Dari informasi yang diterima oleh Media ini dari Kapolres Kupang, AKBP Anak Agung Gde Anom Wirata, S.I.K., M.H., melalui Kasat Reskrim Polres Kupang, Iptu Yeni Setiono, S.H., penyidik juga telah mengagendaka pemeriksaan terhadap mantan Wakil Bupati Kupang, Jerri Manafe.

Jerri Manafe dijadwalkan akan diperiksa pada hari senin (27/5) pukul 09:00 WITA sebagai saksi untuk pemberkasan perkara tersangka SL.
Untuk diketahui, dalam kasus ini Penyidik Polres Kupang telah menetapkan lima orang tersangka dalam kasus yang dugaan korupsinya sebesar Rp 5 miliar tersebut.

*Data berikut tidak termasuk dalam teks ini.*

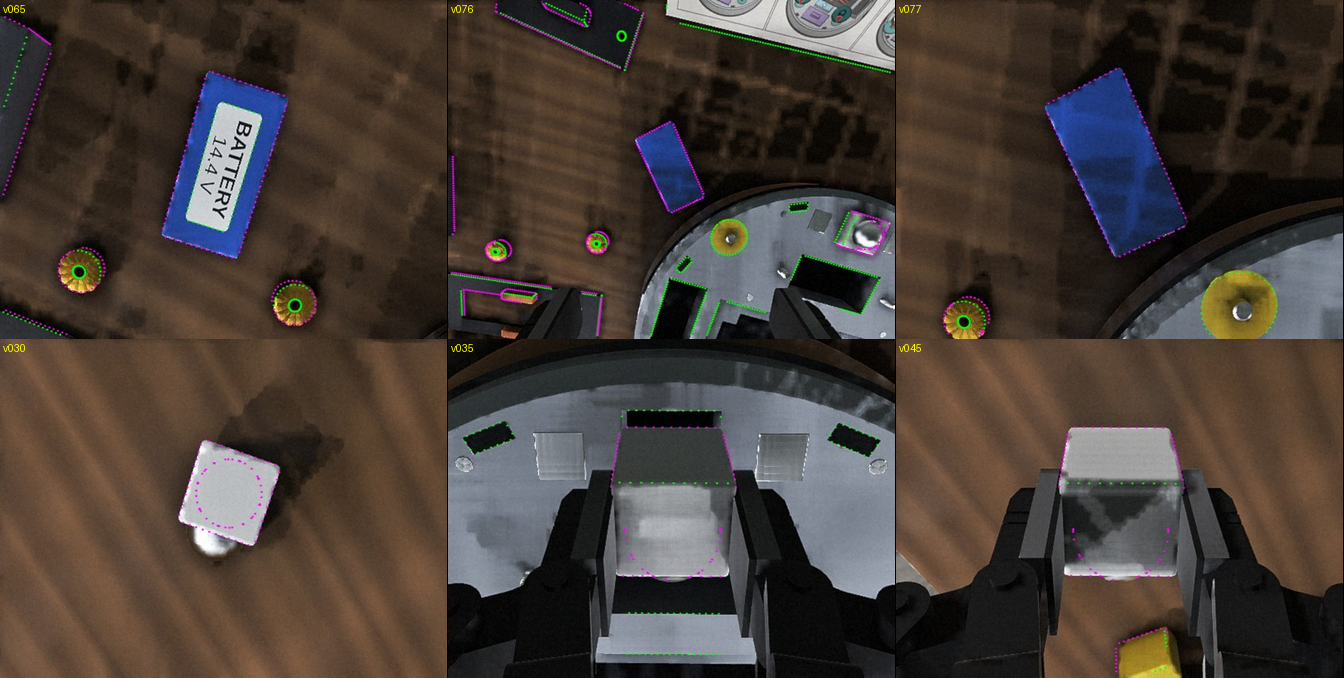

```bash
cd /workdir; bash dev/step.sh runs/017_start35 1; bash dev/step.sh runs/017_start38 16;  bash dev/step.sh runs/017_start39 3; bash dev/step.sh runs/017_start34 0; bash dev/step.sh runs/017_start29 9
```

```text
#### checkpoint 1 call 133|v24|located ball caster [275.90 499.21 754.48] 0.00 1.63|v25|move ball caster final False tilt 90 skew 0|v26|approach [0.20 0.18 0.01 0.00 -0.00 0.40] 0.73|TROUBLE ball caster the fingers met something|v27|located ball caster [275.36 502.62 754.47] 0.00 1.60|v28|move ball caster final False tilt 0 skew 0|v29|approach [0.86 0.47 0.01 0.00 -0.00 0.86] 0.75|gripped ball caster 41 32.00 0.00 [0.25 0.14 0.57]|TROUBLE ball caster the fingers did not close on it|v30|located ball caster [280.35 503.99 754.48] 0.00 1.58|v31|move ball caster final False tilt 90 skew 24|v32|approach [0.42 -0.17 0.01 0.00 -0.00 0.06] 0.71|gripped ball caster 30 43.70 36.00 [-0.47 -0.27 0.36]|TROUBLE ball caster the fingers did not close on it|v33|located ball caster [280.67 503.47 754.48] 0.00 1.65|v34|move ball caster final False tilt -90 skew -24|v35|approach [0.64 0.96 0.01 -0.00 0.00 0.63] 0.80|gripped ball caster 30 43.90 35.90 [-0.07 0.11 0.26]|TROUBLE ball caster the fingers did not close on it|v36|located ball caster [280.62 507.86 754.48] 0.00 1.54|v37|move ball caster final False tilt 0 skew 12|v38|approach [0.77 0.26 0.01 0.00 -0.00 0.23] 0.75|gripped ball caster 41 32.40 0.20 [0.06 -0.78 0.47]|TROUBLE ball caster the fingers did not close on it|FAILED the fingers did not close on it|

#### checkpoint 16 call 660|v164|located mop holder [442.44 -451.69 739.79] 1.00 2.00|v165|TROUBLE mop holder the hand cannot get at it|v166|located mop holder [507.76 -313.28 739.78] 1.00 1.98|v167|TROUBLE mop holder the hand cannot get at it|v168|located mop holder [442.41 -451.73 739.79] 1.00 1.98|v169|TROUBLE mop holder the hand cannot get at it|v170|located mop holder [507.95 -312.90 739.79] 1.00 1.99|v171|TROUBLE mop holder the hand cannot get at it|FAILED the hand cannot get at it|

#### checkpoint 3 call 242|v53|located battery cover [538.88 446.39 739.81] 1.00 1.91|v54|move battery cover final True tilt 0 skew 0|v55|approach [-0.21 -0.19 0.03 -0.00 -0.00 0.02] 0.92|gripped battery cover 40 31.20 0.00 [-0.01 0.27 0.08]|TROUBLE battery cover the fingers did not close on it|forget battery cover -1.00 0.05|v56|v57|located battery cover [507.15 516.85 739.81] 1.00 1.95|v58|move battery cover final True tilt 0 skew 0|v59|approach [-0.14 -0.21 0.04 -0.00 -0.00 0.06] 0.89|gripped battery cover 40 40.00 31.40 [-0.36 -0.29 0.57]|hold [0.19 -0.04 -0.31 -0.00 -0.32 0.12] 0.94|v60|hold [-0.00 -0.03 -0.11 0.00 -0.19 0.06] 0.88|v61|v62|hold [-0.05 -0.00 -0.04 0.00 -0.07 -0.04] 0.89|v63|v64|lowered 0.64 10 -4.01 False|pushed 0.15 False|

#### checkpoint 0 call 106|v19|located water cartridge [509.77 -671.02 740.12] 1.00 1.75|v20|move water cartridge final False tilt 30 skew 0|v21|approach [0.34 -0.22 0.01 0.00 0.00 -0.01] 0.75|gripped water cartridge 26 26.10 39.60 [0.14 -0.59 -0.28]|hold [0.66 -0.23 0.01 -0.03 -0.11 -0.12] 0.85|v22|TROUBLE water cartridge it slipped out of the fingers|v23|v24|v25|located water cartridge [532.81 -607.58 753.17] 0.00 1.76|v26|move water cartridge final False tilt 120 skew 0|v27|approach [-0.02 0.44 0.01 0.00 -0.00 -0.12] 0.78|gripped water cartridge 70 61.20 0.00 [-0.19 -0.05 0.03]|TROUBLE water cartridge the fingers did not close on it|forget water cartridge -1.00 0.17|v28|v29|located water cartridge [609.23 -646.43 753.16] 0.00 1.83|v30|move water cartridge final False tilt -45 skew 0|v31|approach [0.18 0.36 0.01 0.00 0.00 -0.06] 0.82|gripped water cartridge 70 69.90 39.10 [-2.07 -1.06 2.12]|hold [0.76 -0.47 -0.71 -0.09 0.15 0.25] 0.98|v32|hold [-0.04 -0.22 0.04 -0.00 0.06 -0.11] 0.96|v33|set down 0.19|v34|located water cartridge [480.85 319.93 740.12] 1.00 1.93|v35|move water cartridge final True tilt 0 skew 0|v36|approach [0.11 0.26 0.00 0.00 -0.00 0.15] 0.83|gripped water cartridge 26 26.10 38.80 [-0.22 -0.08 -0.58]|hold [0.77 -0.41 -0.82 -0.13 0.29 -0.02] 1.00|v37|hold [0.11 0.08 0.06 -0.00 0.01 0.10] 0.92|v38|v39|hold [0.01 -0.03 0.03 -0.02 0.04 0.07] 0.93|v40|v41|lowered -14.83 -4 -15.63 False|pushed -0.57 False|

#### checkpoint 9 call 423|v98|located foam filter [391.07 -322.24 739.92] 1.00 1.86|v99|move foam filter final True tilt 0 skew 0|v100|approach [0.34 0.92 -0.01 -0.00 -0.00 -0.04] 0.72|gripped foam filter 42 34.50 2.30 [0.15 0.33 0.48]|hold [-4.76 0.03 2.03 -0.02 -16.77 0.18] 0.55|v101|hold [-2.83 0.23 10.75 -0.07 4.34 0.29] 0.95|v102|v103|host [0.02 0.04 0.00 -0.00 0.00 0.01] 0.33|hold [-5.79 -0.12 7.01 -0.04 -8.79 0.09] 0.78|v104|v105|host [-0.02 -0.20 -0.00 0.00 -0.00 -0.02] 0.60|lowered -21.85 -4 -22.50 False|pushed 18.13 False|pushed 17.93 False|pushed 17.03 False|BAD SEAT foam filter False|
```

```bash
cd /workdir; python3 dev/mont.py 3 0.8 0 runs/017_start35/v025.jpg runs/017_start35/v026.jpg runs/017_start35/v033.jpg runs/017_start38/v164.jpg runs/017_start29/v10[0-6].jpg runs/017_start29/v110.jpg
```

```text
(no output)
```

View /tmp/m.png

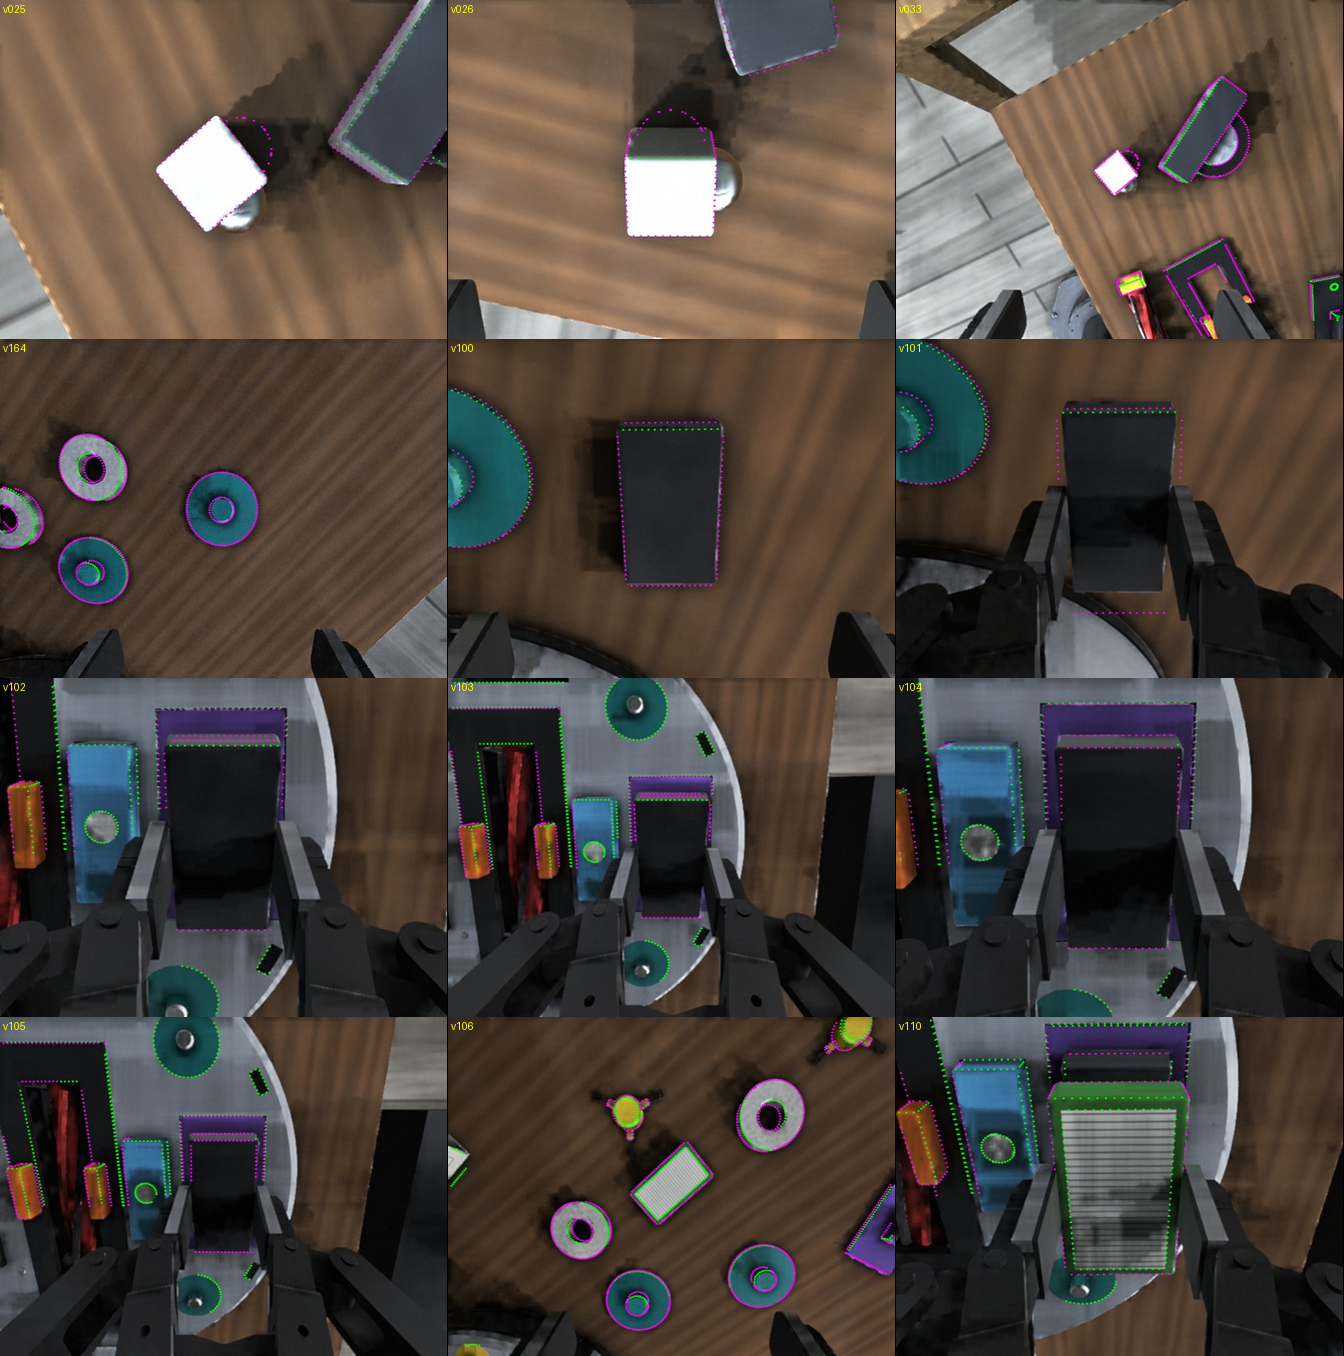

Kelima tersangka tersebut yakni SL, Kepala Dinas Pemuda dan Olahraga (Kadispora) Kabupaten Kupang, selaku Pejabat Pembuat Komitmen (PPK), Kemudian HMD selaku Kontraktor Pelaksana proyek dari PT Dua Sekawan, HPD selaku Pelaksana Lapangan dari PT Dua Sekawan, kemudian JAB selaku Direktur CV Diagonal Engineering dan MK selaku peminjam perusahaan.
Tersangka SL dan JAB telah diperiksa oleh penyidik, sementara tiga tersangka lain yang lain belum diperiksa karena alasan sakit yang disertakan dengan surat sakit kepada Polres Kupang.